For example the European Commission Directive 94/11 on “footwear labeling” states that the upper, lining, or sole of a shoe can be labelled “genuine leather” so long as 80% of the surface area is in fact made of leather. If the standard in Europe is 80%, dare I speculate what the standard is in China?
Ever have a belt or watch strap split open on you, revealing a gooey or foamy interior? Yet that same article was stamped “leather”, “genuine leather” or “real leather”? I’ve included a couple photos in this post of a watch strap and belt I own, both stampled “genuine leather” and in both cases you can see where they will, or have, split apart.
So long as the outer layer, and lining of the belt/strap are made of leather, a manufacturer can fill the space between these two strips with other materials provided “no other materials compromise more than 50% of the surface area”, and still call their product “genuine leather”. Confusing eh? I haven’t investigated further to determine how surface area is calculated, and it’s really beside the point: when purchasing leather products trust your instincts, and research the brands, because you sure as hell can’t trust labels.

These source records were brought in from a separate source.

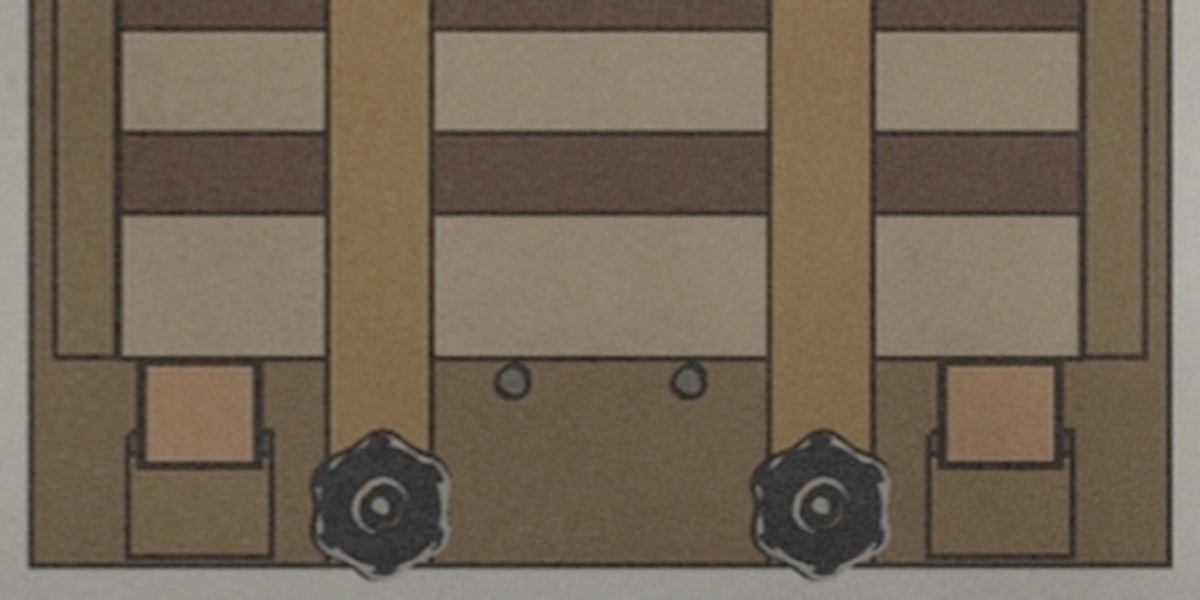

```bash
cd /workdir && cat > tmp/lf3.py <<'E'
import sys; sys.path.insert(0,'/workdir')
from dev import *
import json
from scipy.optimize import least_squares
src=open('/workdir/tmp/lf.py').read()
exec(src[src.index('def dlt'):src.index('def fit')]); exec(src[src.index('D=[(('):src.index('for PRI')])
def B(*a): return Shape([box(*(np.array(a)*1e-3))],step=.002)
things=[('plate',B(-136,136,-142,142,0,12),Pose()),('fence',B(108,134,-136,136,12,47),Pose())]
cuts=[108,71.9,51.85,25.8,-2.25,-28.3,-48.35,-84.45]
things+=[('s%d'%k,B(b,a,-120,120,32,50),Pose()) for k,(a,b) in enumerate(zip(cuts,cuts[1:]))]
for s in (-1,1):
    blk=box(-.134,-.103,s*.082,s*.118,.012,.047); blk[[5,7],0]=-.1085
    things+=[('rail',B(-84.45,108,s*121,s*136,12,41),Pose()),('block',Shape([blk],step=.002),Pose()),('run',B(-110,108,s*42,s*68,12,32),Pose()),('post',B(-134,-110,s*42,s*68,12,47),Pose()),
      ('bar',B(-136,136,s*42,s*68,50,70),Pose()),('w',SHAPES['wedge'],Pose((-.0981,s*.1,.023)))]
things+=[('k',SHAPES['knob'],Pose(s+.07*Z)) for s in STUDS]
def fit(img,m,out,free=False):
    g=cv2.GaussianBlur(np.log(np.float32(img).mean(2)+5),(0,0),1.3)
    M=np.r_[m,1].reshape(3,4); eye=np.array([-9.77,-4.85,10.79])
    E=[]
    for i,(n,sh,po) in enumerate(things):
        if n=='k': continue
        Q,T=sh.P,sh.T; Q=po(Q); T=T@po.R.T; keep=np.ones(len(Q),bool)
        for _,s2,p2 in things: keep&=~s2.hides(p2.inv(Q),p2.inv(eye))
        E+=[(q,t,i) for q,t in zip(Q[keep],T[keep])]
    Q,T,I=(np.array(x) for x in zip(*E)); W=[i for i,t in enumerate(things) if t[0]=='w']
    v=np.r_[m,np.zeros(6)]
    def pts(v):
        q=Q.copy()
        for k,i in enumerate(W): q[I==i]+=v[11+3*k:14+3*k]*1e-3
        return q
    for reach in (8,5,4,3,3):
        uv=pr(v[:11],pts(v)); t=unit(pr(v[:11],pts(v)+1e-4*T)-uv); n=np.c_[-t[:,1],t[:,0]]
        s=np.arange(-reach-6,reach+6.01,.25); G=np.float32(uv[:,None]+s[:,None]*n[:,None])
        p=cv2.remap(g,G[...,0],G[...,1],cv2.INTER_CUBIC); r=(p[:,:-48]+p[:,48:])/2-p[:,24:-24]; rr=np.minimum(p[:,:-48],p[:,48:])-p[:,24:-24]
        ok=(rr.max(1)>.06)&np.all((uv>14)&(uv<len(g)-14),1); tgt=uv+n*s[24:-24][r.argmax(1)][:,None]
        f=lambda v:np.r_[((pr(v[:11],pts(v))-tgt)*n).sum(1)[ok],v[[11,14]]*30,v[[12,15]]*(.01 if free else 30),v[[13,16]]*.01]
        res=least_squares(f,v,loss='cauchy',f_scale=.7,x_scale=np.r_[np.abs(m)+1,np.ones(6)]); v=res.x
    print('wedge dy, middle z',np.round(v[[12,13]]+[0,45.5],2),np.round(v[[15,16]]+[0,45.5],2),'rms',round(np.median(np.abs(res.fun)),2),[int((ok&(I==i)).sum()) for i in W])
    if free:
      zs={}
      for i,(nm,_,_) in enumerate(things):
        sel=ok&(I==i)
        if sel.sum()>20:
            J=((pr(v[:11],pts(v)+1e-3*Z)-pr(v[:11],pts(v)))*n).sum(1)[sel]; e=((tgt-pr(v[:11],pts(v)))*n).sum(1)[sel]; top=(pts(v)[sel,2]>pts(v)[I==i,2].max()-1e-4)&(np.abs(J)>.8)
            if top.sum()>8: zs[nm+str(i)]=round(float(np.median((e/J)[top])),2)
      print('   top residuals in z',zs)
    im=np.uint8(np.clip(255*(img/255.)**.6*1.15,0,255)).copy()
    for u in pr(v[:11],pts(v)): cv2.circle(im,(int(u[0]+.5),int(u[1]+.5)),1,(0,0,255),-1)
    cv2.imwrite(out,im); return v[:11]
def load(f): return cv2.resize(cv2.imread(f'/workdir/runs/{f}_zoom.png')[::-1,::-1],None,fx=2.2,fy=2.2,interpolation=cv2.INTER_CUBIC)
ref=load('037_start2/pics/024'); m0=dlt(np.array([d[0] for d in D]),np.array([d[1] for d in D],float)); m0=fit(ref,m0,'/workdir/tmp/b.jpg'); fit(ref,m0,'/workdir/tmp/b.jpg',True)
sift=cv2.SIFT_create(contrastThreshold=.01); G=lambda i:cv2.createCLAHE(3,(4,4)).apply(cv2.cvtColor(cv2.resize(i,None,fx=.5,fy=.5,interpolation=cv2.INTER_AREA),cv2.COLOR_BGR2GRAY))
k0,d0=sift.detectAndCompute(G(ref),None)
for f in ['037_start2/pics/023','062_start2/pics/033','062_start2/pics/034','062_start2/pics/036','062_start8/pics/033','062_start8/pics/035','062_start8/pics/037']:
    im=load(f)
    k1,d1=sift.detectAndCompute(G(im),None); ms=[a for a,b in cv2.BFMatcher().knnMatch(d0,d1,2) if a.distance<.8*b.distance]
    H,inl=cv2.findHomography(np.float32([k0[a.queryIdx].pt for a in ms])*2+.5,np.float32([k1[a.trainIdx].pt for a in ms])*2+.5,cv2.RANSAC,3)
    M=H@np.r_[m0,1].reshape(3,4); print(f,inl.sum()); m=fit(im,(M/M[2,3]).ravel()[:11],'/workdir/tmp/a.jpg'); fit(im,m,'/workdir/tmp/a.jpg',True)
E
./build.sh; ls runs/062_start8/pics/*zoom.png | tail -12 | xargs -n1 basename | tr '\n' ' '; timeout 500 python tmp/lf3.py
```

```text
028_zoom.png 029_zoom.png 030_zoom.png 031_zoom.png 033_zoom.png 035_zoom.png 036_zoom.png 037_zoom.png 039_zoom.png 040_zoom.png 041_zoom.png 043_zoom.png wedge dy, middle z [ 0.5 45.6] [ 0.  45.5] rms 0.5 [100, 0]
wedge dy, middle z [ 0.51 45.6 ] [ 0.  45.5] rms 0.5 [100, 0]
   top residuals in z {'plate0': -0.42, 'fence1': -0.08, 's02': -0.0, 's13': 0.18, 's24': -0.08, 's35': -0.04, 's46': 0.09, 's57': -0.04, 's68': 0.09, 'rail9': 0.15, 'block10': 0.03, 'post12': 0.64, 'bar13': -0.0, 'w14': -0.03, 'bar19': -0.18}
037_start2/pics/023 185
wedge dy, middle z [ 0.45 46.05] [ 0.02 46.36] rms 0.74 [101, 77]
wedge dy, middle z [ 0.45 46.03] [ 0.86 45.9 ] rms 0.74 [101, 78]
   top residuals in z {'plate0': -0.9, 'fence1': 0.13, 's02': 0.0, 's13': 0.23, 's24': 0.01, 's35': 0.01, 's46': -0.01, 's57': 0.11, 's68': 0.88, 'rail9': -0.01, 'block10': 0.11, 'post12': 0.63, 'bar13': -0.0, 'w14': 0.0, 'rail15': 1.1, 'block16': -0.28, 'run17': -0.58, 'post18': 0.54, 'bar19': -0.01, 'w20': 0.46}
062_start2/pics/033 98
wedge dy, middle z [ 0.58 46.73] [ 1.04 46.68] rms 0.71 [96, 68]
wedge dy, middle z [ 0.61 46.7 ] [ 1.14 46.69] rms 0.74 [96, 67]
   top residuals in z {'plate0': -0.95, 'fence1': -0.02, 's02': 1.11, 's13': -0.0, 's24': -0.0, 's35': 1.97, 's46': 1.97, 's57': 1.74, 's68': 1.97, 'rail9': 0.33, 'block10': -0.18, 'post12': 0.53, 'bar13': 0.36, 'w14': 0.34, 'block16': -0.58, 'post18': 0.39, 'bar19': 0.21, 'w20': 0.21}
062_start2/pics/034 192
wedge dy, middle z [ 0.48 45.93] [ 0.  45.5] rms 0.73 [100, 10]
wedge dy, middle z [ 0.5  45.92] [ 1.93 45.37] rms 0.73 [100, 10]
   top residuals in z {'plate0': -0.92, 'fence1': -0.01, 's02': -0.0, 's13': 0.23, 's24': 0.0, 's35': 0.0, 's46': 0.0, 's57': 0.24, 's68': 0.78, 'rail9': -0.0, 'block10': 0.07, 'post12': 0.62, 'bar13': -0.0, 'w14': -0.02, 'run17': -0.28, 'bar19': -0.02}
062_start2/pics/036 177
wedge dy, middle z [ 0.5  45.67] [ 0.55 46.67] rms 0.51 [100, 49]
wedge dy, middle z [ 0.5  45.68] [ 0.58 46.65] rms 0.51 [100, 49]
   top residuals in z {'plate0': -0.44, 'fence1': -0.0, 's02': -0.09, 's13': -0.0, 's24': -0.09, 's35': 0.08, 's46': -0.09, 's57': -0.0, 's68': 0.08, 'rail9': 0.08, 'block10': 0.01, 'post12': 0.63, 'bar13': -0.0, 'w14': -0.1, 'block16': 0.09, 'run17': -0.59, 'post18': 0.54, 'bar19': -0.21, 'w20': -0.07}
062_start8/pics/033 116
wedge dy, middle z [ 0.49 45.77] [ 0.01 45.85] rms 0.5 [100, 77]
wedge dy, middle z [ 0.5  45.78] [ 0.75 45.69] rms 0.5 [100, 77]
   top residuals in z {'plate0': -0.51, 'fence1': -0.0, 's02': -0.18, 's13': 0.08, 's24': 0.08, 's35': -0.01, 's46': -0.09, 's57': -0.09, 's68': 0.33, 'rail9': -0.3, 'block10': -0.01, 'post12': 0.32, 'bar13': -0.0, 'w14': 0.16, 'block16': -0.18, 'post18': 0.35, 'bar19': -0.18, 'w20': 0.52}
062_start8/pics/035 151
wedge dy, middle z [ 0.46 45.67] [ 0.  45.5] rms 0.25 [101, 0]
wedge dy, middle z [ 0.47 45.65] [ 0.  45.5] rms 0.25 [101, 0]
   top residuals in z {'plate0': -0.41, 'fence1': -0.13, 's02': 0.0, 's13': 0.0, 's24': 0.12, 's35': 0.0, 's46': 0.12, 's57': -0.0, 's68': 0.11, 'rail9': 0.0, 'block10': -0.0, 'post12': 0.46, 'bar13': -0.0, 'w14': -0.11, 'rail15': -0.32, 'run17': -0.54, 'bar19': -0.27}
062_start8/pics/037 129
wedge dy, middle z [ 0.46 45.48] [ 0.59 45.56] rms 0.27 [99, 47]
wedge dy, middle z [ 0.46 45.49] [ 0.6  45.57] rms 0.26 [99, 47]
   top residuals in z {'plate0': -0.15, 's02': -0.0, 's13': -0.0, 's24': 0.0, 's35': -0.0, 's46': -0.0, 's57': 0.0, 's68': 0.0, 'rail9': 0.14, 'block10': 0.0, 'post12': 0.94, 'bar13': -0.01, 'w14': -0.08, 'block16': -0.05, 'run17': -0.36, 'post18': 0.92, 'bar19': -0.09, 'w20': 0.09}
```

Bridle Leather (very good) -Vegetable tanned cowhide used for making equestrian equipment. Bridle leather refers to the way that a piece of leather (full grain cow hide) is finished at the tannery. Bridle leather has both the flesh and grain side of the leather stuffed with greases and finished with wax. Because this is a labour intensive and expensive process only the best grades of leather are selected for this treatment. Bridle leather is also made in comparatively fewer tanneries.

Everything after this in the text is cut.